A Tirania da Razão InsensataEu tenho ideias e razões,
Conheço a cor dos argumentos
E nunca chego aos corações.
(F. Pessoa, 1932)
Sabemos, pelo menos desde O Erro de Descartes de António Damásio, que as pessoas não agem apenas pelo uso da razão. Sabemos que os argumentos não bastam para convencer as pessoas a aceitar determinada ordem ou seguirem determinada direcção. Podem ser importantes, mas não bastam. E sabemos enfim que há razões insensatas, isto é, que devastam expectativas e motivações e semeiam o caos.Vivemos hoje, no campo educativo, inundados de boas e más razões. As boas razões de uma escola inclusiva e sucedida para um muito maior número de alunos. As boas razões de uma avaliação que deve estar ao serviço da compreensão, da exigência, do estímulo e do apoio.
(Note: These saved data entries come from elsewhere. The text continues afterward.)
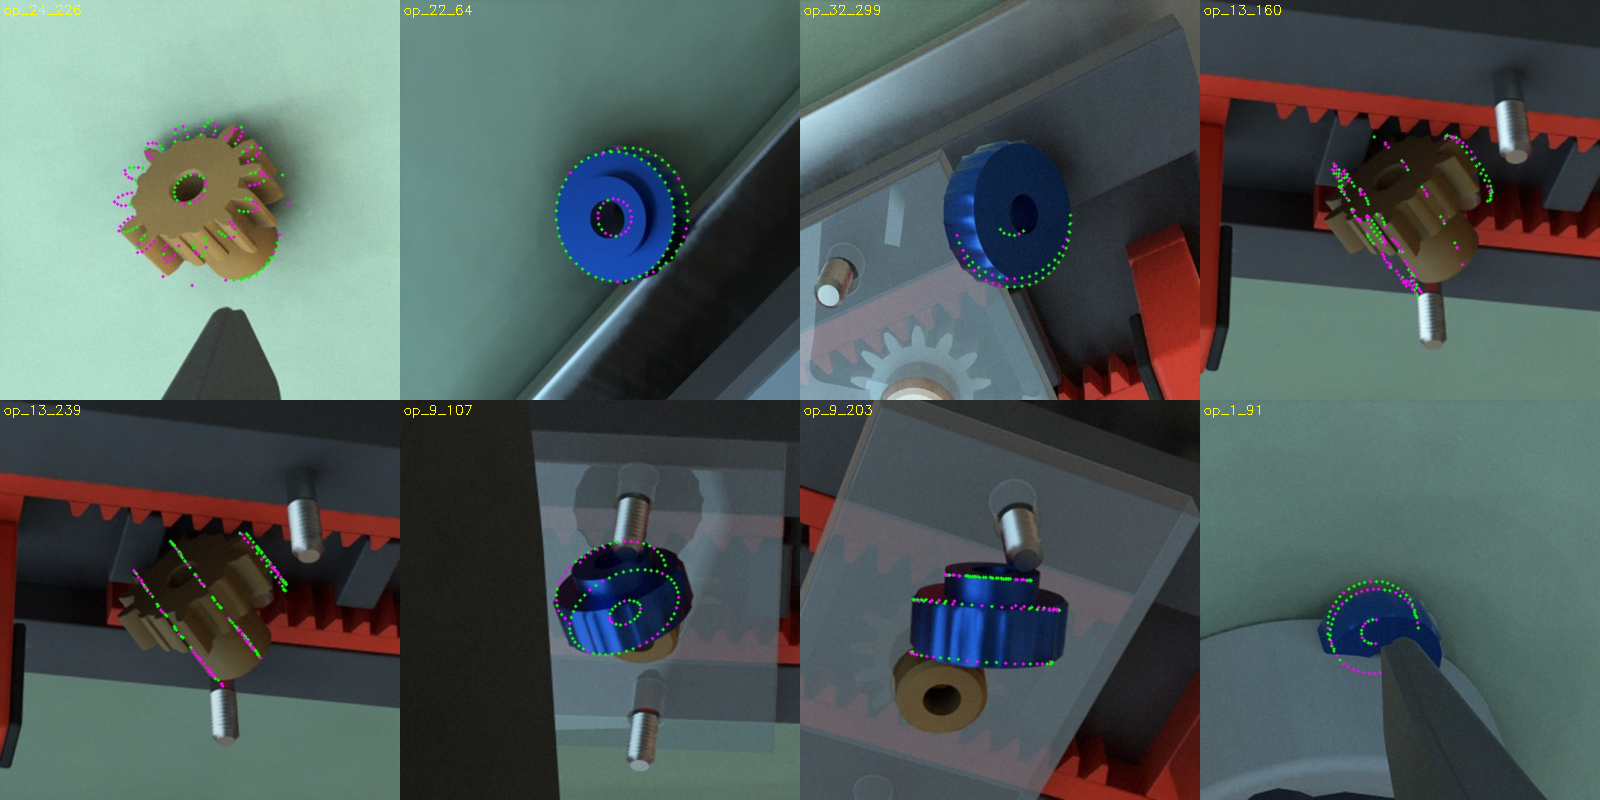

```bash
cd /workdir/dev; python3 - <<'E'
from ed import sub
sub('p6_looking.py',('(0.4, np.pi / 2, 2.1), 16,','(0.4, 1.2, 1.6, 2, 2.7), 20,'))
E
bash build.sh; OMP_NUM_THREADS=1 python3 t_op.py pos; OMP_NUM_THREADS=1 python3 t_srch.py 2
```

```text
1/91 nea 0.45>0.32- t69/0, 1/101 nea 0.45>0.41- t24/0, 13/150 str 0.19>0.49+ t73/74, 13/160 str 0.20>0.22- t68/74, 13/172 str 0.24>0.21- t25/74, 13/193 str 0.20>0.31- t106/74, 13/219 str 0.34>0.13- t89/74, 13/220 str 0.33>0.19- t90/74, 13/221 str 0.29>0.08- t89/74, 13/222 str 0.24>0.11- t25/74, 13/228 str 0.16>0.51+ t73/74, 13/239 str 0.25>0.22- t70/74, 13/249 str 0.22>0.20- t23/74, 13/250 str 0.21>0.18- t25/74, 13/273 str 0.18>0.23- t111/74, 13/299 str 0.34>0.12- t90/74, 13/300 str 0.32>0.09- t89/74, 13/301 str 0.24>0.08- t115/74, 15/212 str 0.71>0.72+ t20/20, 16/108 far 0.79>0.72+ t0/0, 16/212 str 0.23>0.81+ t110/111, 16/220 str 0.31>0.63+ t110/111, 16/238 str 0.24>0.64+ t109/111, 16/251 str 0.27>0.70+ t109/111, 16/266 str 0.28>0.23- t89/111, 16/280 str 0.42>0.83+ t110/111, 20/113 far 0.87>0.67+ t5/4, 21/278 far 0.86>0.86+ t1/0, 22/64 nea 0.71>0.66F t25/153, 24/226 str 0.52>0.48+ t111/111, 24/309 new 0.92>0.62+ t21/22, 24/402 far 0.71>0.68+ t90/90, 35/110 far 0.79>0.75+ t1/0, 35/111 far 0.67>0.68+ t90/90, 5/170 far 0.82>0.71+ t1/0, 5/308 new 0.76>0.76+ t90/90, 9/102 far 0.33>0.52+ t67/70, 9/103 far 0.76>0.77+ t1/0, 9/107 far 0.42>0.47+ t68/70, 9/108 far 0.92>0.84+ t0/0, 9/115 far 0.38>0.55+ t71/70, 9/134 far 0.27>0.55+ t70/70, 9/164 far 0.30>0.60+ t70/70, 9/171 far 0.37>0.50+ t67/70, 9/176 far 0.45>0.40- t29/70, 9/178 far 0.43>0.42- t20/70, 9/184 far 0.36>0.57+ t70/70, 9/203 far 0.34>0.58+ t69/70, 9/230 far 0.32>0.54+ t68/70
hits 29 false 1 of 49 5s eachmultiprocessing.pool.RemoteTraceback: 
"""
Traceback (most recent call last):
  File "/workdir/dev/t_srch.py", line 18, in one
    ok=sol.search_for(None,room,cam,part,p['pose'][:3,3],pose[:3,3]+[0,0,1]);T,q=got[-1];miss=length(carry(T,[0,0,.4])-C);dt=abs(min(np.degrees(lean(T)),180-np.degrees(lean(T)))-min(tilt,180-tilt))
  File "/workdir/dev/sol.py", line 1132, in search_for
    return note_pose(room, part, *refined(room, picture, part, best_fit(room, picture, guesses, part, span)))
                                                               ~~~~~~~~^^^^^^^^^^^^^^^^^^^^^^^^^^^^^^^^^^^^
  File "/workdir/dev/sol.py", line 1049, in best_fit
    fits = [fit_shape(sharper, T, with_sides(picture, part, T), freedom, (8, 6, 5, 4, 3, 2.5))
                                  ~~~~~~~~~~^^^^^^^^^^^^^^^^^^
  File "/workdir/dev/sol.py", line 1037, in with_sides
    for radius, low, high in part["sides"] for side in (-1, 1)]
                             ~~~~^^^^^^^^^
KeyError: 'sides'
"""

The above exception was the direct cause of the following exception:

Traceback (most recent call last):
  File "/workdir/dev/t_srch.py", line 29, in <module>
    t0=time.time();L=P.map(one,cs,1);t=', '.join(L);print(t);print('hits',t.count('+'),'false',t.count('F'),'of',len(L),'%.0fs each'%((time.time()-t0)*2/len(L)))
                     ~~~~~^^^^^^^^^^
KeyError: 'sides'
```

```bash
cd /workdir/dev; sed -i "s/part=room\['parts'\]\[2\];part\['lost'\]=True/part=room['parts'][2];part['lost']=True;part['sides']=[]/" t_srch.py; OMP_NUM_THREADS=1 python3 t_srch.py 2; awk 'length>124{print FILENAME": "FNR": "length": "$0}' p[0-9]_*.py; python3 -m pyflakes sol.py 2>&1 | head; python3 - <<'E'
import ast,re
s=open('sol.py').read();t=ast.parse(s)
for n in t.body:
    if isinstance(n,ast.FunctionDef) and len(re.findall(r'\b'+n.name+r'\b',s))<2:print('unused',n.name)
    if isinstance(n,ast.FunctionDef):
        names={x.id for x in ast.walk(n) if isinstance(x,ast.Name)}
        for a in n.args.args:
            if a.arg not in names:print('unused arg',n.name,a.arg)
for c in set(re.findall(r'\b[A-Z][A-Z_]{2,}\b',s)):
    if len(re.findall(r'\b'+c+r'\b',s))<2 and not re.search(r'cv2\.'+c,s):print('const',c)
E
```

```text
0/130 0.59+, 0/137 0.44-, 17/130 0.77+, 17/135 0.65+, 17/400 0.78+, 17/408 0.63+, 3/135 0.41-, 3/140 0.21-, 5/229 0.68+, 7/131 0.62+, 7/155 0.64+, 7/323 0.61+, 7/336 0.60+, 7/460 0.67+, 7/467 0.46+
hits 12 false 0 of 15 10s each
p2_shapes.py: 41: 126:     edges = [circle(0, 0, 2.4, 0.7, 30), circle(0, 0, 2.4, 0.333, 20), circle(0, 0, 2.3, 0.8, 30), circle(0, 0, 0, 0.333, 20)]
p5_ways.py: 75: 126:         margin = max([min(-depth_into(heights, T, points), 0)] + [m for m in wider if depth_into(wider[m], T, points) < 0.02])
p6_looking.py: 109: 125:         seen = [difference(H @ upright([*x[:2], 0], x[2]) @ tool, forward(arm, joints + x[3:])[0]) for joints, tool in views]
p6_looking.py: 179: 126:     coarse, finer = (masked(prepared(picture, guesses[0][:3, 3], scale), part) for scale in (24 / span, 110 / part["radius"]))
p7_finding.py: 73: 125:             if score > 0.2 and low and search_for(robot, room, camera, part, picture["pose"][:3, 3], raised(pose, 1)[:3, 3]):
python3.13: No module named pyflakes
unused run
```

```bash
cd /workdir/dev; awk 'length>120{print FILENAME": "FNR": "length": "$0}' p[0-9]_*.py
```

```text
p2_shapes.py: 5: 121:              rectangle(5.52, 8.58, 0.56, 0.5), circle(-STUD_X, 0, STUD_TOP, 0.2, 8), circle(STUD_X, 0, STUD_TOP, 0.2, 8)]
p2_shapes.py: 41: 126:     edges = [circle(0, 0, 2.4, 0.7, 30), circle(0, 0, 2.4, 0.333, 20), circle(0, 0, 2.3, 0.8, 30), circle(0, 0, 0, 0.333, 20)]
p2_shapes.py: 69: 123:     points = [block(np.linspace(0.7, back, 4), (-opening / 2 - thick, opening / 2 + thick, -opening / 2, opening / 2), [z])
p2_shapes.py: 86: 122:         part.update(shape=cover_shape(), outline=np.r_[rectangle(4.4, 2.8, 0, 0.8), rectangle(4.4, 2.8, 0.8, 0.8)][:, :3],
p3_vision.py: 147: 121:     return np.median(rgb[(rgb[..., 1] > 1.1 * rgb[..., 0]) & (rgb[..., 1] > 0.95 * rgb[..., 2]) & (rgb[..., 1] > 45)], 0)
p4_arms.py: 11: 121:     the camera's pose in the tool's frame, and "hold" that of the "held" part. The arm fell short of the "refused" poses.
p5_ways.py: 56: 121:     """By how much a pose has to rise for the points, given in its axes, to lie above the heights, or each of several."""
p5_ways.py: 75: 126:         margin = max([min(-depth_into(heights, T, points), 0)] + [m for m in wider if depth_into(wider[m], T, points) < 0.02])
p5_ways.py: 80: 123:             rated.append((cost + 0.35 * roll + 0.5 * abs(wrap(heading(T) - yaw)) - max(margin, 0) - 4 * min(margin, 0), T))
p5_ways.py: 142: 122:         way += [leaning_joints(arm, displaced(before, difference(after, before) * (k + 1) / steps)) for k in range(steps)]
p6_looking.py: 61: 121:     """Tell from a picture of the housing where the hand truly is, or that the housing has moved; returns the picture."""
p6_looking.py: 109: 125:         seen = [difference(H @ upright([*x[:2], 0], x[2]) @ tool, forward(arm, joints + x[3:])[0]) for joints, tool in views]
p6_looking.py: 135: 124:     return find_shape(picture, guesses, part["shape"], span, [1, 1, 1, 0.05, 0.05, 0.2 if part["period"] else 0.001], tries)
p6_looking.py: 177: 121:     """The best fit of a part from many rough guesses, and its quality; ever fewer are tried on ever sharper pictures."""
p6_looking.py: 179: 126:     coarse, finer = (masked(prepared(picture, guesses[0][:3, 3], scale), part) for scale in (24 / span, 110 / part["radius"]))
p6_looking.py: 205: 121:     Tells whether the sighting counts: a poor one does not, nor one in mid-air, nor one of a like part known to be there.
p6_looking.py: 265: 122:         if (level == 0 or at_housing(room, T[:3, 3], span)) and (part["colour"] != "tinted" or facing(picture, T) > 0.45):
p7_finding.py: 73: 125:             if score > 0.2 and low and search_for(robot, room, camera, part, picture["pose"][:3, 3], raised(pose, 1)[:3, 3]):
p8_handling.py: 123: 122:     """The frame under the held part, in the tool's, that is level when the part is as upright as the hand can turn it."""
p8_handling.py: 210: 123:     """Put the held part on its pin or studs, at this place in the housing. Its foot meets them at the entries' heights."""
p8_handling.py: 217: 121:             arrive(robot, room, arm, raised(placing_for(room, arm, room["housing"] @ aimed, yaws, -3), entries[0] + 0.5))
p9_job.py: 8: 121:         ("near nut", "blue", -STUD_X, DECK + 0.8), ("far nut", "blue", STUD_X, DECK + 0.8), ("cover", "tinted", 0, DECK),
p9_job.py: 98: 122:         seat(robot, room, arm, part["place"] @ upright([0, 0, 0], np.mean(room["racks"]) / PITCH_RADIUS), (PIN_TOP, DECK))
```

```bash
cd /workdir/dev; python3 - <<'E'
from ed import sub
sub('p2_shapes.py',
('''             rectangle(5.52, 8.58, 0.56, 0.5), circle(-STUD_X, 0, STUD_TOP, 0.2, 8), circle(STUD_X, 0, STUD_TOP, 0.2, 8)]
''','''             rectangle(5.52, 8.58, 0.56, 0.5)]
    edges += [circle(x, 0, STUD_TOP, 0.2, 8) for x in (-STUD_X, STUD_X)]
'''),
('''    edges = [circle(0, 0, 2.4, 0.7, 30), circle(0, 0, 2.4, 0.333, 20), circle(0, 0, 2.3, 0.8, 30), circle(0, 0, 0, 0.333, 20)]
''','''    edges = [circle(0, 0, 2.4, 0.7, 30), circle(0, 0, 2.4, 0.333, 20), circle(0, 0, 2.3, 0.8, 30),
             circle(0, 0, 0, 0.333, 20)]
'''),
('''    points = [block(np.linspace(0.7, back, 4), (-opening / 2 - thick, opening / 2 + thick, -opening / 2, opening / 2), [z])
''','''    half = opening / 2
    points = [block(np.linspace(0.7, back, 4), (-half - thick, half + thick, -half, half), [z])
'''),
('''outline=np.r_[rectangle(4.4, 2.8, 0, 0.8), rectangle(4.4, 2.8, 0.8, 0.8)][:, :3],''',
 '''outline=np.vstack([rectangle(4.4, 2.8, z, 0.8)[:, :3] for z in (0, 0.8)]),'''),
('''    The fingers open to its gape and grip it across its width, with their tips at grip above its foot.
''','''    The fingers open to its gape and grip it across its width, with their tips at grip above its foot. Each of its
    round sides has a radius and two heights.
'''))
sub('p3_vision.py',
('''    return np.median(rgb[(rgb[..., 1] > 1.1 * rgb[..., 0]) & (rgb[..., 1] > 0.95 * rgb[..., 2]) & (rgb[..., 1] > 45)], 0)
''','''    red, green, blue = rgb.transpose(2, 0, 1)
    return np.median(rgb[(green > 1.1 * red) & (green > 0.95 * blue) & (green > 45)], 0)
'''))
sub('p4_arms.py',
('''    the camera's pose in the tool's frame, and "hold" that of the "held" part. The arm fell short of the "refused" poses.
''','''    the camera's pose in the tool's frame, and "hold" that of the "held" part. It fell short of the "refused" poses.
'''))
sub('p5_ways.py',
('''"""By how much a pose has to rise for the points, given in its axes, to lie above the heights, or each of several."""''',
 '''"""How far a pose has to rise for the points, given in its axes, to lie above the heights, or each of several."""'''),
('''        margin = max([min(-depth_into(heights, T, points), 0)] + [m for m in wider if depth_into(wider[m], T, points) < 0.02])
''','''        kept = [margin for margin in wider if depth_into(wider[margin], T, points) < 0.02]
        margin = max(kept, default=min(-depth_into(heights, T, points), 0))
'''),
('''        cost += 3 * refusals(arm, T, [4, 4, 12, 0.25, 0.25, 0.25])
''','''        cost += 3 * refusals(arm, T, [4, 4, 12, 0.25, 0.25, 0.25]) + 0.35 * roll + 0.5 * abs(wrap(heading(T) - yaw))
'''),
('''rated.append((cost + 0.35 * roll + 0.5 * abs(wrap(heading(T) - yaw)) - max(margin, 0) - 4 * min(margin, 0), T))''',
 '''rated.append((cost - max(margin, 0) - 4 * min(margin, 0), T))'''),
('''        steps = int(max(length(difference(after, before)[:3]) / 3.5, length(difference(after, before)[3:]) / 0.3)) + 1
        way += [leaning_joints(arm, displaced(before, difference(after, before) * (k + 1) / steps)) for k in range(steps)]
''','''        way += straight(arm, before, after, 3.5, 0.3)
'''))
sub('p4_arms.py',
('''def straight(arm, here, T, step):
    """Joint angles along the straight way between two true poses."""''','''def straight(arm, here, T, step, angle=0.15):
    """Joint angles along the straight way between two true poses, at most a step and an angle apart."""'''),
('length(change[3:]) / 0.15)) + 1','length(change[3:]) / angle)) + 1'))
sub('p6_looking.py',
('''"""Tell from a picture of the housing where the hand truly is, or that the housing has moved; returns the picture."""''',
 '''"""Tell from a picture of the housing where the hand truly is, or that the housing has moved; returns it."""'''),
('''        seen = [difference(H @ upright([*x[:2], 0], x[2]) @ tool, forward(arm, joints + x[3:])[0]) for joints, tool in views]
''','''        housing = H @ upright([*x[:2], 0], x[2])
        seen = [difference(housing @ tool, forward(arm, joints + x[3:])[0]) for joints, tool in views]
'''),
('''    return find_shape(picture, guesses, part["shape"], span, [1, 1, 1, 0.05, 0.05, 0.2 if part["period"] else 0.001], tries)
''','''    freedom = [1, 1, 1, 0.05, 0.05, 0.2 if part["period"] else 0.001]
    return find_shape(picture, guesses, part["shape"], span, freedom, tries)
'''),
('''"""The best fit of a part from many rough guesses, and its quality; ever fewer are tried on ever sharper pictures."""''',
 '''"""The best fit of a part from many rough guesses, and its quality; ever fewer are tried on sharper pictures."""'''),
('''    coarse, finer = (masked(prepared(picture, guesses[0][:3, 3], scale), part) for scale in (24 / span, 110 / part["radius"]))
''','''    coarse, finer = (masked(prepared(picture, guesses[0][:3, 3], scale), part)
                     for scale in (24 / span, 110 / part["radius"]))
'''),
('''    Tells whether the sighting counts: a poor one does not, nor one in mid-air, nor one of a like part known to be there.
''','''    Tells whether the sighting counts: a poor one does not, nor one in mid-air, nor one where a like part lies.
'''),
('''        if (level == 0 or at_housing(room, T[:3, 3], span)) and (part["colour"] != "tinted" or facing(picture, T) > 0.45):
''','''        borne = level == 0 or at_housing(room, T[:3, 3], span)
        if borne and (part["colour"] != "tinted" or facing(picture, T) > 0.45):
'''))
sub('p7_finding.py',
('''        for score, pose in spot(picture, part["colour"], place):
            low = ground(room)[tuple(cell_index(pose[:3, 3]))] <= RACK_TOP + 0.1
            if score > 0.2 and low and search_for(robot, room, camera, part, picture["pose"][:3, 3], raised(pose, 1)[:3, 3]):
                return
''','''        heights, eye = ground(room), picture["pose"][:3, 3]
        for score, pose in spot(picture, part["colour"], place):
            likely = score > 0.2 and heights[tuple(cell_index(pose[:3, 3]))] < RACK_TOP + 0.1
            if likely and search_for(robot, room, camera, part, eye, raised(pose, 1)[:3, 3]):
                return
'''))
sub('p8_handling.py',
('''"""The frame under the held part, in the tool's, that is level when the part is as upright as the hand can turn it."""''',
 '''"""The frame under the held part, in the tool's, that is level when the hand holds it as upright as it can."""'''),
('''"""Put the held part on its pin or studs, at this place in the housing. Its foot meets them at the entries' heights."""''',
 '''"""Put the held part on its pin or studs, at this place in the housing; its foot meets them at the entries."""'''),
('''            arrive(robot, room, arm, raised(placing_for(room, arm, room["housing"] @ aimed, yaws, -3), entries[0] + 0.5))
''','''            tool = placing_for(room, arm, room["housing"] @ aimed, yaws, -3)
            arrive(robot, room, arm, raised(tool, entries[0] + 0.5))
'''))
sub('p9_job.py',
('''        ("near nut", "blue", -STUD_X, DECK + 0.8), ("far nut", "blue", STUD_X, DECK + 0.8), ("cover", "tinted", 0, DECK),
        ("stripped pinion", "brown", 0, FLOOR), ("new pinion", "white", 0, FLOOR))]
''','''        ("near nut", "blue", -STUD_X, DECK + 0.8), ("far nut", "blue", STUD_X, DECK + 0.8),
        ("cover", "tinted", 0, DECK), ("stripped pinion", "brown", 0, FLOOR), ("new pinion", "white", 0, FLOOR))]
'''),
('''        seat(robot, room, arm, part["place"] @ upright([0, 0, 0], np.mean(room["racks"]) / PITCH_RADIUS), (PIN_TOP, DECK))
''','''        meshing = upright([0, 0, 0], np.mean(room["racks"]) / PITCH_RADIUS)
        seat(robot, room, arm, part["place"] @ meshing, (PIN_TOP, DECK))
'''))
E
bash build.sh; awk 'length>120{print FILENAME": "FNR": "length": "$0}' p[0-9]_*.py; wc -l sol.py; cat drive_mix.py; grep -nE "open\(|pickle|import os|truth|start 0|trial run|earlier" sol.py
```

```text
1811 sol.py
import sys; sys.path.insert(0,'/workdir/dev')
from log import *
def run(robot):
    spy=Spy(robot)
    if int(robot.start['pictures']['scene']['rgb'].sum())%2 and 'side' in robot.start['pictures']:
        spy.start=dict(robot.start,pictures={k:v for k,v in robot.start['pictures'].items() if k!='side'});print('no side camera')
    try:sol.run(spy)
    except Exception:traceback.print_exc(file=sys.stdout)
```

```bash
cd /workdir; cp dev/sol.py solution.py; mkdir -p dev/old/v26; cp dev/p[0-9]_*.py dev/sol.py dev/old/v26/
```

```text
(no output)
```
As boas razões de uma escola a tempo inteiro, de uma cooperação solidária e exigente entre a escola e as famílias. E as más razões que geram o descrédito da acção profissional; as generalizações abusivas que liquidam a auto-estima; as desautorizações frequentes que ameaçam qualquer hipótese de regeneração; a compulsão de ser obrigado a fazer não interessa o quê; a panóplia de regras próximas da irracionalidade e do arbítrio, agora que se regulamenta o 1.º acesso a professor titular. As más razões, filhas da desconfiança congénita, que rasuram o tempo, a intensa entrega de toda uma vida dedicada ao ensino e reduzem tudo a números e a cifras.Como tenho evocado, vivemos no limiar de uma perigosa teoria da máquina; e há alguns sinais de que a corda da viola pode estar quase a rebentar. Para agirmos bem, precisamos que esteja esticada. Mas o excesso pode levar à ruptura. Ao desastre. Onde todos perderemos: os alunos, os pais, a sociedade, o país. Porque é impossível governar não levando em linha de conta o coração das pessoas e a razão sensata, que esteja com as pessoas (e não contra elas). A fragilidade crescente, a solidão profissional, o alheamento, a revolta surda e latente começam a asfixiar aqueles que nunca desistiram. Mais do que nunca, era preciso não abrir mais feridas. Era preciso chegar aos corações. Para ver se ainda iríamos a tempo de os cativar.